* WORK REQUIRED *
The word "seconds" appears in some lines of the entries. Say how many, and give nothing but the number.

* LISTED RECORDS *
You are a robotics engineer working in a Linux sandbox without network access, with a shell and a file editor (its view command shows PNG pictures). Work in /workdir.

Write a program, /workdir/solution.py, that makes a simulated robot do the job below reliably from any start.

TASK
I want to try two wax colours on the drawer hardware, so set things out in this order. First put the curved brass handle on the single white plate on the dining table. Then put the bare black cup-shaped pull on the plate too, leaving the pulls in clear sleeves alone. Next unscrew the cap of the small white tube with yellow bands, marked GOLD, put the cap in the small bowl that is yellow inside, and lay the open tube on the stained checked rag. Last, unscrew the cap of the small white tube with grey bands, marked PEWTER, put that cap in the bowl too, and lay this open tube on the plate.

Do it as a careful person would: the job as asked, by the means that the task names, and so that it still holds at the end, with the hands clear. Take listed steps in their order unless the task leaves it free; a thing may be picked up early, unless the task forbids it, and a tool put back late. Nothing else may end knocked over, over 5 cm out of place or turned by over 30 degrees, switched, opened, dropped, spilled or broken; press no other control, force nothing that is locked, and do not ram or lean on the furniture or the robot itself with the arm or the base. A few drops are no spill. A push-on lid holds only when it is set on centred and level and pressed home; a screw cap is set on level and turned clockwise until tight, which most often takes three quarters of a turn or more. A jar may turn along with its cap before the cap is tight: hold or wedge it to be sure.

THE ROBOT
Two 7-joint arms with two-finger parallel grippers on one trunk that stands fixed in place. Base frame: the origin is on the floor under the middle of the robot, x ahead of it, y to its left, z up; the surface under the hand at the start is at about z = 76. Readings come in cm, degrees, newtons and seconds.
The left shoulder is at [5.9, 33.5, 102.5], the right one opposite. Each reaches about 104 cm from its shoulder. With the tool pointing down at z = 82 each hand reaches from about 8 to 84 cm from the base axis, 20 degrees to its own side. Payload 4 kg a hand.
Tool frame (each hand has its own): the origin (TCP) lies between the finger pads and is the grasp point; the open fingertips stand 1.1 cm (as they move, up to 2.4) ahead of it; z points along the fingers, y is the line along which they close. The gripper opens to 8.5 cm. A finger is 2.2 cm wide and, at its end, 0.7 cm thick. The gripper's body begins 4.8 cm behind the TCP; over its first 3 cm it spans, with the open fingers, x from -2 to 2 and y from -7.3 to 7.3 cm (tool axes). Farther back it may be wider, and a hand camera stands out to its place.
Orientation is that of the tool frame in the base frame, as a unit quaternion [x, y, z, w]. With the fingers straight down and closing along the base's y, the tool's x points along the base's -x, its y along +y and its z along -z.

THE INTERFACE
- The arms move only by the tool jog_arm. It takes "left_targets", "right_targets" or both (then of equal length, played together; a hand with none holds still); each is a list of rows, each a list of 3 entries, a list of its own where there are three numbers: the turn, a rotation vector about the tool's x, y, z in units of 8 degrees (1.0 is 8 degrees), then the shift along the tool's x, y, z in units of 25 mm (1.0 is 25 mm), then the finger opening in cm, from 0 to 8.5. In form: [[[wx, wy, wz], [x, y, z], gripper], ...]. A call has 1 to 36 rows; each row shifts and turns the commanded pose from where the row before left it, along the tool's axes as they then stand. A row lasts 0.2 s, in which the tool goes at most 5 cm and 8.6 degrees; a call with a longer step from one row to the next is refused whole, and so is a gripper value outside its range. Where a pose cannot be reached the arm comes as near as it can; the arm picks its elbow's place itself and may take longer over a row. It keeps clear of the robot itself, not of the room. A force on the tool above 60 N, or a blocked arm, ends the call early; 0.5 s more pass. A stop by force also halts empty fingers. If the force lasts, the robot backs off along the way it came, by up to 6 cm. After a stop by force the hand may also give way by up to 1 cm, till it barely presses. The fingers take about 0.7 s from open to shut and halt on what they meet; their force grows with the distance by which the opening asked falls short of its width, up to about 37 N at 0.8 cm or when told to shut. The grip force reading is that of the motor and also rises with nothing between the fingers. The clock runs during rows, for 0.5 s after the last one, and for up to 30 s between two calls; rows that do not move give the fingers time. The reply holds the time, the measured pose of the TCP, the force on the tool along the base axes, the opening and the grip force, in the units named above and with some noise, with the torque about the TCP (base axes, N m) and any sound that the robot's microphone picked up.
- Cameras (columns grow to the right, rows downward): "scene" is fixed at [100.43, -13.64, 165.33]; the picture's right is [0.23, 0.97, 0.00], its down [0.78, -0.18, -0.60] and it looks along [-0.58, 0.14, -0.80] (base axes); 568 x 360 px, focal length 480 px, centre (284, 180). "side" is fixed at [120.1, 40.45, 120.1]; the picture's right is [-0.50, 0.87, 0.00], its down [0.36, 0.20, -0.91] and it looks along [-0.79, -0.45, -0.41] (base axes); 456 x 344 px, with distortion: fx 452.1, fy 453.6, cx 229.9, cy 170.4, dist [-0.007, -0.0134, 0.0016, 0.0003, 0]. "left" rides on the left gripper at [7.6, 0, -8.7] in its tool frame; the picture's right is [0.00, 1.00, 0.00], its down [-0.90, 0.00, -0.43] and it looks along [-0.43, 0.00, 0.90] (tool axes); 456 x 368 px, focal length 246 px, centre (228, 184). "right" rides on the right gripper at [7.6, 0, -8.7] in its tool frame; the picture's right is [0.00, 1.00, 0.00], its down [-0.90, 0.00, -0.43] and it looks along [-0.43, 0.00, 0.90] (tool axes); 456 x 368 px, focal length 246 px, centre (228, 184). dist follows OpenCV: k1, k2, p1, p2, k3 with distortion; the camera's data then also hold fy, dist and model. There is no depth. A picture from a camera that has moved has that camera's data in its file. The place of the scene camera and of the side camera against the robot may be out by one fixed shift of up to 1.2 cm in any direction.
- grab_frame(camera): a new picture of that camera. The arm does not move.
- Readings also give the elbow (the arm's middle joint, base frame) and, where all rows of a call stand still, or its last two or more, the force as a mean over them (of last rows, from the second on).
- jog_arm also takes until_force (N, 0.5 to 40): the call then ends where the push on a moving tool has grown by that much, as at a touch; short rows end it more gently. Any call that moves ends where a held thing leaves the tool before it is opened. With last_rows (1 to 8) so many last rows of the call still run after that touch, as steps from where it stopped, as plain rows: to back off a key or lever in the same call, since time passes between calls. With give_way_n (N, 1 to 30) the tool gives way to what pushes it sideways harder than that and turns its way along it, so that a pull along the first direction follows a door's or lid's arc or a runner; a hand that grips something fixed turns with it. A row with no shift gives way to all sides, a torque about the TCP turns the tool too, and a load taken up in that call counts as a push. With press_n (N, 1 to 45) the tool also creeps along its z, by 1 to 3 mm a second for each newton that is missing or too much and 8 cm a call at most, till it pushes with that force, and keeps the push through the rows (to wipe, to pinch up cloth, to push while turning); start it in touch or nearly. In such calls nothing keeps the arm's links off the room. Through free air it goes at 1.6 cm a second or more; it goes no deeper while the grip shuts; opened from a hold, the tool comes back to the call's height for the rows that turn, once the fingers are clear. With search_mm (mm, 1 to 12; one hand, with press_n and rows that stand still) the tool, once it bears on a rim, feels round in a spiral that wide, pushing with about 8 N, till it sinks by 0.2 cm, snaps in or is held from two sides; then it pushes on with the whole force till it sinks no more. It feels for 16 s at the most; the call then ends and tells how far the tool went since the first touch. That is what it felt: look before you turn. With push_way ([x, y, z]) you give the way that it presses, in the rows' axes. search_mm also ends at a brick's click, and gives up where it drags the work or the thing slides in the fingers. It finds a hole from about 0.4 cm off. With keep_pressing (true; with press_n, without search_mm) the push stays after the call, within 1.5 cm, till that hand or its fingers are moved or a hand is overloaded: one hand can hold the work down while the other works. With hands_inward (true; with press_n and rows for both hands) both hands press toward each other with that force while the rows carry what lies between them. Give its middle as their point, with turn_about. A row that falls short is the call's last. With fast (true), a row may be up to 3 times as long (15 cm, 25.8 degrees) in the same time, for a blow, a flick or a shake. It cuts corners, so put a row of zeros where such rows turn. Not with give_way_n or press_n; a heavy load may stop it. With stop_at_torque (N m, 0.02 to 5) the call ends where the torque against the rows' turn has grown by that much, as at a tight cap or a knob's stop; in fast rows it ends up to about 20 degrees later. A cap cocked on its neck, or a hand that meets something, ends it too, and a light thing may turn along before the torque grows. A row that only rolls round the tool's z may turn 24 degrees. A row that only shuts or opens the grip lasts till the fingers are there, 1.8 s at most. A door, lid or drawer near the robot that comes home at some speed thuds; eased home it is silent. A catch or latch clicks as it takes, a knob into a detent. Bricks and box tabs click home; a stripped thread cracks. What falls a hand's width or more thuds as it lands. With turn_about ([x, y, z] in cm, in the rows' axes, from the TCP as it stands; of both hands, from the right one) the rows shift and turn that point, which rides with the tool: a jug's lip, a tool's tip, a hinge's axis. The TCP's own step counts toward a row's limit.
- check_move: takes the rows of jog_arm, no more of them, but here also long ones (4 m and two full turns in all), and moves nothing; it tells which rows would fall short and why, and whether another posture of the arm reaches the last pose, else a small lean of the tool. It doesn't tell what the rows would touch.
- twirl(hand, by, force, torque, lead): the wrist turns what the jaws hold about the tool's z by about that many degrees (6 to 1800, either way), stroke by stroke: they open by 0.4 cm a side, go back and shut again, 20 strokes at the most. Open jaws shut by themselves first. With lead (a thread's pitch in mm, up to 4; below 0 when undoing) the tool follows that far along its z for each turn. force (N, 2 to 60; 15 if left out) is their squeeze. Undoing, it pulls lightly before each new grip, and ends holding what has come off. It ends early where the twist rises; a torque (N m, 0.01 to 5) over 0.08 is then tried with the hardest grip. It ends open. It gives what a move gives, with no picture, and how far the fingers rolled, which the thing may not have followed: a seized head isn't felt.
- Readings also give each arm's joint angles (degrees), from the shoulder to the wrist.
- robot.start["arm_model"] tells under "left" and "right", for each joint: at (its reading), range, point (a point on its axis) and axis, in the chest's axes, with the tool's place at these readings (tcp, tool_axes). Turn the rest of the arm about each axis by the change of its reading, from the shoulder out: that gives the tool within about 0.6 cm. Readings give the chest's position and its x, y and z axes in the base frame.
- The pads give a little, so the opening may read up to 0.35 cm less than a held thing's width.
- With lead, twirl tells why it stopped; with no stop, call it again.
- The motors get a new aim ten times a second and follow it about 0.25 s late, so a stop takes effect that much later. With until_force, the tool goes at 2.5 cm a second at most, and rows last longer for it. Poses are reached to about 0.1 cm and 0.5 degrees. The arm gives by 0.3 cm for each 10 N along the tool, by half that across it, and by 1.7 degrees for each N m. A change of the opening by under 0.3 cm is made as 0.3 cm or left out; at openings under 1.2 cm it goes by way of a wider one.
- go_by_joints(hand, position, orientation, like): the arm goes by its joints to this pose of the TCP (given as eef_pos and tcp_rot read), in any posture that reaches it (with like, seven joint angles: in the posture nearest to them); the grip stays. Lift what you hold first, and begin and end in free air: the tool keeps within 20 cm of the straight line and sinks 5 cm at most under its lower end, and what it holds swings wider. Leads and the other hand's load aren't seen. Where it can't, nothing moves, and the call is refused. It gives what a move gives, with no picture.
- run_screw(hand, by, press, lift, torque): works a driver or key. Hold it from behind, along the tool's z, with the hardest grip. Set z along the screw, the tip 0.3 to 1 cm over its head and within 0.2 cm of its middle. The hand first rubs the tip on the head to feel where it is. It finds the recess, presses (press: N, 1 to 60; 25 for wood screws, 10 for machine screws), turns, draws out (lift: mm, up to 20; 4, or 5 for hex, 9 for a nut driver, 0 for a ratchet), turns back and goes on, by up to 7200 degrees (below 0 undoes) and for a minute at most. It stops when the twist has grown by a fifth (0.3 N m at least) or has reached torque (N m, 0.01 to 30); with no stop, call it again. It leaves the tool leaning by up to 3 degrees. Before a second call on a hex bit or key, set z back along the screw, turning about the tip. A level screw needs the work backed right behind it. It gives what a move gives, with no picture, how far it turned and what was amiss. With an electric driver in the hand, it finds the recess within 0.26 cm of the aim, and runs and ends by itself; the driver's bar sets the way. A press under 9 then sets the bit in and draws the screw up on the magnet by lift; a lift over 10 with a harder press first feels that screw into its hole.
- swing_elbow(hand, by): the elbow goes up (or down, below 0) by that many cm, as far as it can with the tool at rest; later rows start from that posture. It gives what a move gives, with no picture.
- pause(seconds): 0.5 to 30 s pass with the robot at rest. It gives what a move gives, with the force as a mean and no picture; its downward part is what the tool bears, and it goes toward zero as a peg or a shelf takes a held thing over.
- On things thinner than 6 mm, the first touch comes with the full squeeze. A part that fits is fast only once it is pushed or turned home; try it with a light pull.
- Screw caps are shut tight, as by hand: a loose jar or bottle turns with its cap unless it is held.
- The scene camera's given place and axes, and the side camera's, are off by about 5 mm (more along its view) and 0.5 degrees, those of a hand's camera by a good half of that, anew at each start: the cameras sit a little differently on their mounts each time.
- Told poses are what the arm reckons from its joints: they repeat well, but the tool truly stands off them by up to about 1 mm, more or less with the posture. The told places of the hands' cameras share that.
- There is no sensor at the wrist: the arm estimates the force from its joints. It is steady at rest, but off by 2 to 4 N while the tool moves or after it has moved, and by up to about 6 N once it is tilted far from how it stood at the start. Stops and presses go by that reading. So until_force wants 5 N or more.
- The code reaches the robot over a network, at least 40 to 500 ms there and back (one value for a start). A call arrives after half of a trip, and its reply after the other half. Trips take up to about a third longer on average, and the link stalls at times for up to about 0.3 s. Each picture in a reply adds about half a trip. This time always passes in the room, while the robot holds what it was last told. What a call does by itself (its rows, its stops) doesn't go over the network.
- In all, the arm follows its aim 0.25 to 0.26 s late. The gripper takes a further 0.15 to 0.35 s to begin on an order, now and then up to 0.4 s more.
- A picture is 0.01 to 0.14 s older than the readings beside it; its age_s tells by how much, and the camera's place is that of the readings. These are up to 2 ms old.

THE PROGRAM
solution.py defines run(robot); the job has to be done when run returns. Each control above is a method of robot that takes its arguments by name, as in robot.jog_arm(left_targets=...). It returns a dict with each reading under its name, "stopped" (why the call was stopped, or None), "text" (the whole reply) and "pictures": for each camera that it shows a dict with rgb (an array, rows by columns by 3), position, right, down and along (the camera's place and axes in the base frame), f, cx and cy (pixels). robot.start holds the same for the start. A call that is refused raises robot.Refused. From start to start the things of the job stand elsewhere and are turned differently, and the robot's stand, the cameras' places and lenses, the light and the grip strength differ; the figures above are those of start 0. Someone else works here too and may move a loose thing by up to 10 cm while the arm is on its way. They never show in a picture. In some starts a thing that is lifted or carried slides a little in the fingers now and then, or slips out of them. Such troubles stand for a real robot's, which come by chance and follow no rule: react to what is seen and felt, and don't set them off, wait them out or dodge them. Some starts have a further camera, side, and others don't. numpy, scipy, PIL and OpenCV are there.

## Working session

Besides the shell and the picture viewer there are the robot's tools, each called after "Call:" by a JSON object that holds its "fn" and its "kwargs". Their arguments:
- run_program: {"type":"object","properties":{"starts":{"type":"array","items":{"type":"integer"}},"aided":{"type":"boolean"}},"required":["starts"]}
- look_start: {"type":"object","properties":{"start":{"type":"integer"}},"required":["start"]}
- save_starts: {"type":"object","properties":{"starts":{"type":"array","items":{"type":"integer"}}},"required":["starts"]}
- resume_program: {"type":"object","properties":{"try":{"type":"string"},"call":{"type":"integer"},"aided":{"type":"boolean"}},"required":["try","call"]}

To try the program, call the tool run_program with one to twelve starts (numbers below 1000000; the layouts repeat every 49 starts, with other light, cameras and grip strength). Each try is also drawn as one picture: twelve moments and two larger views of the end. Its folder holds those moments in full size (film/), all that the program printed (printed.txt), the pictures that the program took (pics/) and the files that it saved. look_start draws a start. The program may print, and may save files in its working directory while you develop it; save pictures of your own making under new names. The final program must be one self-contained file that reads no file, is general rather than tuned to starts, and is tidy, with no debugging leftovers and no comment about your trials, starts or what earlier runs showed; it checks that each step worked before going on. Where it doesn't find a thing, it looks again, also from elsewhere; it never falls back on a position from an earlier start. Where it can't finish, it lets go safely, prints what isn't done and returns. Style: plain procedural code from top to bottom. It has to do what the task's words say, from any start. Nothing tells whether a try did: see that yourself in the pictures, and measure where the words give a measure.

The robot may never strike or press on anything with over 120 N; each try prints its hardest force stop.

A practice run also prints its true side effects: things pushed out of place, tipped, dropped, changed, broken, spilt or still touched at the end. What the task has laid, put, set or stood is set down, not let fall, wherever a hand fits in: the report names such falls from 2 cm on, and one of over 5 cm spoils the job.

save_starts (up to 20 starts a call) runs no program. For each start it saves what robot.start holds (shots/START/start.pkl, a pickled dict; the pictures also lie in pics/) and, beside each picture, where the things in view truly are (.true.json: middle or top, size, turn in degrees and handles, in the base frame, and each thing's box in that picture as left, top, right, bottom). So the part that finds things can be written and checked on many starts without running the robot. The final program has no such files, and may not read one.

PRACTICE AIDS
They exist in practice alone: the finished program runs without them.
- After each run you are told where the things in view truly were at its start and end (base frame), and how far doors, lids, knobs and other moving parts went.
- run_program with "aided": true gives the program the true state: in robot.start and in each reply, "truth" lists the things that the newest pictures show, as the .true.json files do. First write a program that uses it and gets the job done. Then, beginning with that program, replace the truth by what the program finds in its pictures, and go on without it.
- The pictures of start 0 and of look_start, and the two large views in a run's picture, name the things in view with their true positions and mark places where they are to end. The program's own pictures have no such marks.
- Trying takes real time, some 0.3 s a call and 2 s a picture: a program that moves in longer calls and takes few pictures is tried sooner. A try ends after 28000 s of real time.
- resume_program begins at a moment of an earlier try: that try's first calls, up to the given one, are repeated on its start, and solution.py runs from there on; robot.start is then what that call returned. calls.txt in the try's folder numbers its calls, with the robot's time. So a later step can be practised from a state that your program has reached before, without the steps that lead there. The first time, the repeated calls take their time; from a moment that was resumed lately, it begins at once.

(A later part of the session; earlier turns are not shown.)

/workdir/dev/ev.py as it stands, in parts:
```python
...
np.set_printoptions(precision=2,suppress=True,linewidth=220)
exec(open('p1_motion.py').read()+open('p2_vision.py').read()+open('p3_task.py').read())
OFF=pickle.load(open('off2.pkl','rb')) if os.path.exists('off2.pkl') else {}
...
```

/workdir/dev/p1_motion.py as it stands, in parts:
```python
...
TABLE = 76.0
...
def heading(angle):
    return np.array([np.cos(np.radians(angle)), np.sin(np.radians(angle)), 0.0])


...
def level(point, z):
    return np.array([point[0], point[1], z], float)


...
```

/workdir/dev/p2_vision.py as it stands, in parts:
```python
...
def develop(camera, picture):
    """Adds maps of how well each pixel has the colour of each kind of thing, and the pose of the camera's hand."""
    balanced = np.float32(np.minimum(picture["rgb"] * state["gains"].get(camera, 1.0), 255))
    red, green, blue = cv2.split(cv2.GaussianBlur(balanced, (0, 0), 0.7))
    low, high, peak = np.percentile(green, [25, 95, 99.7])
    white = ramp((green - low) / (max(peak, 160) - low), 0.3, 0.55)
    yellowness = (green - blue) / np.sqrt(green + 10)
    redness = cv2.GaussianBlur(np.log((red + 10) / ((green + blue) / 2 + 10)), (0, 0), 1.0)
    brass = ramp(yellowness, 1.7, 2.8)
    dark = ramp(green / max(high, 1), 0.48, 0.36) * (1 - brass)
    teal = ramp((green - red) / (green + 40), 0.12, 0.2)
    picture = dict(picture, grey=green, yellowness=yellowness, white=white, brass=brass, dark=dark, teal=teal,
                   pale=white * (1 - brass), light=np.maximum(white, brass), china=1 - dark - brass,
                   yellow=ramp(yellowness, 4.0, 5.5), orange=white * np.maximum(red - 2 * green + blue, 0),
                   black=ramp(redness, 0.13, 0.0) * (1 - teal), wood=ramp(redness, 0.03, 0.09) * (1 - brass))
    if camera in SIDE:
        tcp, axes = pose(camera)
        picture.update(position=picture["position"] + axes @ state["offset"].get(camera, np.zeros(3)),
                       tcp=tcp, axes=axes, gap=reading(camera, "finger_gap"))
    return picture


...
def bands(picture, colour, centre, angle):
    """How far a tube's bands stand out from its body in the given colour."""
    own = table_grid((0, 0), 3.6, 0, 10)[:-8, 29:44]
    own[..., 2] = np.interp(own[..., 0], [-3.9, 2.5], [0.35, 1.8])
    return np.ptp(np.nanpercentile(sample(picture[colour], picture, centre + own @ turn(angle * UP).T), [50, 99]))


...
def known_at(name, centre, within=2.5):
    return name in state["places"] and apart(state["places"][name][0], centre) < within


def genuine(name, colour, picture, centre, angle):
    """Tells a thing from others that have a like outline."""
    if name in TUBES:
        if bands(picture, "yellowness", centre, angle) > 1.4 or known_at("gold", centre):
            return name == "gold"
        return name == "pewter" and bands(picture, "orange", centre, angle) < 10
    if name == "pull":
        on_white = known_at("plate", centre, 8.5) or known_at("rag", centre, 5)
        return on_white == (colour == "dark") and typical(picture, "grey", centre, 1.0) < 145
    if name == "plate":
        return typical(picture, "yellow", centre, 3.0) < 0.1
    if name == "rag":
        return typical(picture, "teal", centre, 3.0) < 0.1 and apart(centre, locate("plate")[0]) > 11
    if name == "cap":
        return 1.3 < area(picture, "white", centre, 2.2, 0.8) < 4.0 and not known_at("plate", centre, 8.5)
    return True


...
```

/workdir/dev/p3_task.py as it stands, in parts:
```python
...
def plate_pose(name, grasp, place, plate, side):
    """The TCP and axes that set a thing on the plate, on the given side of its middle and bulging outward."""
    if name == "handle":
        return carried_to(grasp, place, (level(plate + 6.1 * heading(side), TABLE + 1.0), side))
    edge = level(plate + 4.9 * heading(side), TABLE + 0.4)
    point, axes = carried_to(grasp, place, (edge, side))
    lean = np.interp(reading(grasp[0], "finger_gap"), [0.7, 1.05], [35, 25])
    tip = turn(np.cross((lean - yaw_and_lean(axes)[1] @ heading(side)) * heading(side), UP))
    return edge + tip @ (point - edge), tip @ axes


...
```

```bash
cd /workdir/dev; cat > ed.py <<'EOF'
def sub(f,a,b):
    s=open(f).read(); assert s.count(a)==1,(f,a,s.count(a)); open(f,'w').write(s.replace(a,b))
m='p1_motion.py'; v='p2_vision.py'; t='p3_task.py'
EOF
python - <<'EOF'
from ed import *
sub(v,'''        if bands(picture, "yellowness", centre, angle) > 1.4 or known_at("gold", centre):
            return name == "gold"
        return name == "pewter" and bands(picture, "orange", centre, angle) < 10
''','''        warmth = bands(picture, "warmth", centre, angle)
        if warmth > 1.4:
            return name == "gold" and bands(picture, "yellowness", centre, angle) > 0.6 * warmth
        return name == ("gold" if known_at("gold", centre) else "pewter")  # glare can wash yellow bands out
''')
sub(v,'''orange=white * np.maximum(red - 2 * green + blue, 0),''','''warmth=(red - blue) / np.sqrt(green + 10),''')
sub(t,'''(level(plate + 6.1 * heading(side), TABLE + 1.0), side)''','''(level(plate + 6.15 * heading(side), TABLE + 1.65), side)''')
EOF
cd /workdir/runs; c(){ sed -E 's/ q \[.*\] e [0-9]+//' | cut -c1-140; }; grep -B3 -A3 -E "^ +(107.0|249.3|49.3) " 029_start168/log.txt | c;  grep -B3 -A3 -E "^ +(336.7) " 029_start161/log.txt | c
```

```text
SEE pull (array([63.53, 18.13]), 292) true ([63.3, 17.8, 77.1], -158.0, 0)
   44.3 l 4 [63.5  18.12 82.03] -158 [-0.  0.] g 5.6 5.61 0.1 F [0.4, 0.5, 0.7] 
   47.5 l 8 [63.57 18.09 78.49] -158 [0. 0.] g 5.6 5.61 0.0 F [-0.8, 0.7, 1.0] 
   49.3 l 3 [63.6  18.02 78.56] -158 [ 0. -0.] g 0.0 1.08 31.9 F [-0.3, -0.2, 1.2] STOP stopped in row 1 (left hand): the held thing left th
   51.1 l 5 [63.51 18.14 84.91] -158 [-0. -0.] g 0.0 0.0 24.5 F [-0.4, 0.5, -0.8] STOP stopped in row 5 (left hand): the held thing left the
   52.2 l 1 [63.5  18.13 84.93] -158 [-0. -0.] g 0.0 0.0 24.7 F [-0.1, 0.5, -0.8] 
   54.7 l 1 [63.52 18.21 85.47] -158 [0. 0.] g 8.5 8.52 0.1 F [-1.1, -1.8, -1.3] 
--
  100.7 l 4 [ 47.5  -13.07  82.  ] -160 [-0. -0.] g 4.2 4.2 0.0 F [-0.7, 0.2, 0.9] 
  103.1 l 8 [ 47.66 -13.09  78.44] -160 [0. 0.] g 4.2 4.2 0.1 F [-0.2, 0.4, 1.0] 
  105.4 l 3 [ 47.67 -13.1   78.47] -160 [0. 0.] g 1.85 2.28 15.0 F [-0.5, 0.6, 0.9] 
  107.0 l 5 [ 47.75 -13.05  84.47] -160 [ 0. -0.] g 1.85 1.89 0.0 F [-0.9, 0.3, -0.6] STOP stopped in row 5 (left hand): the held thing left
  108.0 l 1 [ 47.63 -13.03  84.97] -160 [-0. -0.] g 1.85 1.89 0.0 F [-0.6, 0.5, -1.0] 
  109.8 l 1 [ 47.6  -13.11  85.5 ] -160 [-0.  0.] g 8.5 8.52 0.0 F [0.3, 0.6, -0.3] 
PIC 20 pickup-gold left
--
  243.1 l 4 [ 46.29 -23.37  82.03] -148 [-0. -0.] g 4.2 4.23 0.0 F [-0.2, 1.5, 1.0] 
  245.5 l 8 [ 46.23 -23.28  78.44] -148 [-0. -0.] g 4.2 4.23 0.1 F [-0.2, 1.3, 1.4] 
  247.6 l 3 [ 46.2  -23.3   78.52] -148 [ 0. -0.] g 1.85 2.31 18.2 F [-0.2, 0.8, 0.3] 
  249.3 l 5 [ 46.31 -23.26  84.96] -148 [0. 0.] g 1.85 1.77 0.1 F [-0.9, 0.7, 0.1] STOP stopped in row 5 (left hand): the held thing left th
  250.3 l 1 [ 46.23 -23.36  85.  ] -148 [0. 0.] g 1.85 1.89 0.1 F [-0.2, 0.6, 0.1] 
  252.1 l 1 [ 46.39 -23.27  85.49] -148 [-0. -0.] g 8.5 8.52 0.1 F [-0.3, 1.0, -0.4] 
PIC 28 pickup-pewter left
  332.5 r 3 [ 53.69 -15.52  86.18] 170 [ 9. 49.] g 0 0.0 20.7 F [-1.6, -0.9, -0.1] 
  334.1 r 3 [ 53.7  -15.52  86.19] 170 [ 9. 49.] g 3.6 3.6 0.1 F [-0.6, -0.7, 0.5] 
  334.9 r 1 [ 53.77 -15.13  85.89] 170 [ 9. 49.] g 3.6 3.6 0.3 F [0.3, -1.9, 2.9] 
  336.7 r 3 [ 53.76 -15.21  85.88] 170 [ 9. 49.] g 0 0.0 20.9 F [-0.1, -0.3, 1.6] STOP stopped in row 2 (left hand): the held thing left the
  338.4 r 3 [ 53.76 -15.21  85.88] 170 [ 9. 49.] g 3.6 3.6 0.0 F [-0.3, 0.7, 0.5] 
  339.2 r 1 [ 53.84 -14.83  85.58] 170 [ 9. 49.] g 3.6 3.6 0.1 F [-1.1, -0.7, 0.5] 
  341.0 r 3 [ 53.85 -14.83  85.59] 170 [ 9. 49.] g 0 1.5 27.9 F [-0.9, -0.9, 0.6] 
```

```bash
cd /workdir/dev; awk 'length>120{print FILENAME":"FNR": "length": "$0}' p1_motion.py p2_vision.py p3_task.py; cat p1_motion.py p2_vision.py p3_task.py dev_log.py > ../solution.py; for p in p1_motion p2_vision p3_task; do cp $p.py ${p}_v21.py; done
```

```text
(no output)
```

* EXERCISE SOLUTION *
2